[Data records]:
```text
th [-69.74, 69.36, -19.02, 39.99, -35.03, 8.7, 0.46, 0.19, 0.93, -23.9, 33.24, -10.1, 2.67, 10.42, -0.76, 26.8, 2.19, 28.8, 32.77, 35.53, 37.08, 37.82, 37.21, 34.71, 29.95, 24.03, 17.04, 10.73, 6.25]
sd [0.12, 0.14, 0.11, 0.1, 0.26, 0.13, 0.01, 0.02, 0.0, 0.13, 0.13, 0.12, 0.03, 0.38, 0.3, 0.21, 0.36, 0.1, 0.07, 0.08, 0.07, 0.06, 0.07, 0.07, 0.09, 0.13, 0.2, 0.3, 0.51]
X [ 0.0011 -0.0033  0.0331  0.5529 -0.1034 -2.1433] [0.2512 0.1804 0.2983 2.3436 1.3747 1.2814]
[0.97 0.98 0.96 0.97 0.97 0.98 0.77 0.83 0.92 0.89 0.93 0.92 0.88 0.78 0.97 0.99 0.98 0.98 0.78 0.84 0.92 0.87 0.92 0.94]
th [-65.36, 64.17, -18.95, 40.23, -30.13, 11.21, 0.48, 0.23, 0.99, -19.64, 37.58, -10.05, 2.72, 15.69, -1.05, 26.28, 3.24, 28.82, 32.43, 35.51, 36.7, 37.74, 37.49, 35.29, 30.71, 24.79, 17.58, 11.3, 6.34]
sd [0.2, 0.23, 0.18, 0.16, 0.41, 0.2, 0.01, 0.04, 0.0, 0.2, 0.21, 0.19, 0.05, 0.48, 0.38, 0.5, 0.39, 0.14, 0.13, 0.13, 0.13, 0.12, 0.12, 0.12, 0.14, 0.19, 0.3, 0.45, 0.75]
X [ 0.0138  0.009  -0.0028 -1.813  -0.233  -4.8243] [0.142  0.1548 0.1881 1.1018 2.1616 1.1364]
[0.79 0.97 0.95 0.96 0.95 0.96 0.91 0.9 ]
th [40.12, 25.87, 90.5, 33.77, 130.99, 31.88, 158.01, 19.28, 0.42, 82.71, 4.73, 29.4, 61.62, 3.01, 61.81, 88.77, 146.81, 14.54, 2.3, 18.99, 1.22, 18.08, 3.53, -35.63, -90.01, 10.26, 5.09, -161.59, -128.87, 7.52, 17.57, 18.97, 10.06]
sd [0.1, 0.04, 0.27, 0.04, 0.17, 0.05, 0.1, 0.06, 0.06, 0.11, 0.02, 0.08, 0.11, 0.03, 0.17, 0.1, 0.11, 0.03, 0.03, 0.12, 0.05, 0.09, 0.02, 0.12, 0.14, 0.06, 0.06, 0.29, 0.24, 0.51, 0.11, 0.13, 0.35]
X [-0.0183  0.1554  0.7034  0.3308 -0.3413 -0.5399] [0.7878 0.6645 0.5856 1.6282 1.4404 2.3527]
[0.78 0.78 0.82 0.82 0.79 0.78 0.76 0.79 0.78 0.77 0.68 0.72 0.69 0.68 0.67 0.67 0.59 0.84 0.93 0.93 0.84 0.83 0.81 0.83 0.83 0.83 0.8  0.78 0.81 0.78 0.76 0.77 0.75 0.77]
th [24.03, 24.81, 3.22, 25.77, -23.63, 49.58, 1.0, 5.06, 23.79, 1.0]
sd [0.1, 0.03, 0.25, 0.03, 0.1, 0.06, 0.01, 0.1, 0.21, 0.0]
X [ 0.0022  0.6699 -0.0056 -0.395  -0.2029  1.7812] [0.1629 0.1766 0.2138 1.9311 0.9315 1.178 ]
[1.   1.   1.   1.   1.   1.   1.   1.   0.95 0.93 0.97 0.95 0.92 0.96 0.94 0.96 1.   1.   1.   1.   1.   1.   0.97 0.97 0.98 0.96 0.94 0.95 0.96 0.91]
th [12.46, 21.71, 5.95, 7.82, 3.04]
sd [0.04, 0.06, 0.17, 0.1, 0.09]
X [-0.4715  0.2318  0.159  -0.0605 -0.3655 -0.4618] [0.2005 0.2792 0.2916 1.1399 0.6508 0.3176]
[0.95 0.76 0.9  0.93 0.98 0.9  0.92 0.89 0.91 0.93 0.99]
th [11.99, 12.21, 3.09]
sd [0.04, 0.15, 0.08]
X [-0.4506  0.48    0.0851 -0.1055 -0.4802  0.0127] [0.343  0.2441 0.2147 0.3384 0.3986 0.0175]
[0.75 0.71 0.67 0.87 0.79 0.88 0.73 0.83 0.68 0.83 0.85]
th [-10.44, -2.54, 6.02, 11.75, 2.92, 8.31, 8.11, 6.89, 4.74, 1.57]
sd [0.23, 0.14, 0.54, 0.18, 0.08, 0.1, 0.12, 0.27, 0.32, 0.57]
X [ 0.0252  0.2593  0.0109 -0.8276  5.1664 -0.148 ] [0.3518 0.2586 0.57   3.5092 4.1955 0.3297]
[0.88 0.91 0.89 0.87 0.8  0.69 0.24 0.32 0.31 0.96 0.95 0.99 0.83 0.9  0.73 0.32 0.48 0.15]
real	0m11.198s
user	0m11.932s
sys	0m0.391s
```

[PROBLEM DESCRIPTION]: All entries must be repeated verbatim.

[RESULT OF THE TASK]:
```text
th [-69.74, 69.36, -19.02, 39.99, -35.03, 8.7, 0.46, 0.19, 0.93, -23.9, 33.24, -10.1, 2.67, 10.42, -0.76, 26.8, 2.19, 28.8, 32.77, 35.53, 37.08, 37.82, 37.21, 34.71, 29.95, 24.03, 17.04, 10.73, 6.25]
sd [0.12, 0.14, 0.11, 0.1, 0.26, 0.13, 0.01, 0.02, 0.0, 0.13, 0.13, 0.12, 0.03, 0.38, 0.3, 0.21, 0.36, 0.1, 0.07, 0.08, 0.07, 0.06, 0.07, 0.07, 0.09, 0.13, 0.2, 0.3, 0.51]
X [ 0.0011 -0.0033  0.0331  0.5529 -0.1034 -2.1433] [0.2512 0.1804 0.2983 2.3436 1.3747 1.2814]
[0.97 0.98 0.96 0.97 0.97 0.98 0.77 0.83 0.92 0.89 0.93 0.92 0.88 0.78 0.97 0.99 0.98 0.98 0.78 0.84 0.92 0.87 0.92 0.94]
th [-65.36, 64.17, -18.95, 40.23, -30.13, 11.21, 0.48, 0.23, 0.99, -19.64, 37.58, -10.05, 2.72, 15.69, -1.05, 26.28, 3.24, 28.82, 32.43, 35.51, 36.7, 37.74, 37.49, 35.29, 30.71, 24.79, 17.58, 11.3, 6.34]
sd [0.2, 0.23, 0.18, 0.16, 0.41, 0.2, 0.01, 0.04, 0.0, 0.2, 0.21, 0.19, 0.05, 0.48, 0.38, 0.5, 0.39, 0.14, 0.13, 0.13, 0.13, 0.12, 0.12, 0.12, 0.14, 0.19, 0.3, 0.45, 0.75]
X [ 0.0138  0.009  -0.0028 -1.813  -0.233  -4.8243] [0.142  0.1548 0.1881 1.1018 2.1616 1.1364]
[0.79 0.97 0.95 0.96 0.95 0.96 0.91 0.9 ]
th [40.12, 25.87, 90.5, 33.77, 130.99, 31.88, 158.01, 19.28, 0.42, 82.71, 4.73, 29.4, 61.62, 3.01, 61.81, 88.77, 146.81, 14.54, 2.3, 18.99, 1.22, 18.08, 3.53, -35.63, -90.01, 10.26, 5.09, -161.59, -128.87, 7.52, 17.57, 18.97, 10.06]
sd [0.1, 0.04, 0.27, 0.04, 0.17, 0.05, 0.1, 0.06, 0.06, 0.11, 0.02, 0.08, 0.11, 0.03, 0.17, 0.1, 0.11, 0.03, 0.03, 0.12, 0.05, 0.09, 0.02, 0.12, 0.14, 0.06, 0.06, 0.29, 0.24, 0.51, 0.11, 0.13, 0.35]
X [-0.0183  0.1554  0.7034  0.3308 -0.3413 -0.5399] [0.7878 0.6645 0.5856 1.6282 1.4404 2.3527]
[0.78 0.78 0.82 0.82 0.79 0.78 0.76 0.79 0.78 0.77 0.68 0.72 0.69 0.68 0.67 0.67 0.59 0.84 0.93 0.93 0.84 0.83 0.81 0.83 0.83 0.83 0.8  0.78 0.81 0.78 0.76 0.77 0.75 0.77]
th [24.03, 24.81, 3.22, 25.77, -23.63, 49.58, 1.0, 5.06, 23.79, 1.0]
sd [0.1, 0.03, 0.25, 0.03, 0.1, 0.06, 0.01, 0.1, 0.21, 0.0]
X [ 0.0022  0.6699 -0.0056 -0.395  -0.2029  1.7812] [0.1629 0.1766 0.2138 1.9311 0.9315 1.178 ]
[1.   1.   1.   1.   1.   1.   1.   1.   0.95 0.93 0.97 0.95 0.92 0.96 0.94 0.96 1.   1.   1.   1.   1.   1.   0.97 0.97 0.98 0.96 0.94 0.95 0.96 0.91]
th [12.46, 21.71, 5.95, 7.82, 3.04]
sd [0.04, 0.06, 0.17, 0.1, 0.09]
X [-0.4715  0.2318  0.159  -0.0605 -0.3655 -0.4618] [0.2005 0.2792 0.2916 1.1399 0.6508 0.3176]
[0.95 0.76 0.9  0.93 0.98 0.9  0.92 0.89 0.91 0.93 0.99]
th [11.99, 12.21, 3.09]
sd [0.04, 0.15, 0.08]
X [-0.4506  0.48    0.0851 -0.1055 -0.4802  0.0127] [0.343  0.2441 0.2147 0.3384 0.3986 0.0175]
[0.75 0.71 0.67 0.87 0.79 0.88 0.73 0.83 0.68 0.83 0.85]
th [-10.44, -2.54, 6.02, 11.75, 2.92, 8.31, 8.11, 6.89, 4.74, 1.57]
sd [0.23, 0.14, 0.54, 0.18, 0.08, 0.1, 0.12, 0.27, 0.32, 0.57]
X [ 0.0252  0.2593  0.0109 -0.8276  5.1664 -0.148 ] [0.3518 0.2586 0.57   3.5092 4.1955 0.3297]
[0.88 0.91 0.89 0.87 0.8  0.69 0.24 0.32 0.31 0.96 0.95 0.99 0.83 0.9  0.73 0.32 0.48 0.15]
real	0m11.198s
user	0m11.932s
sys	0m0.391s
```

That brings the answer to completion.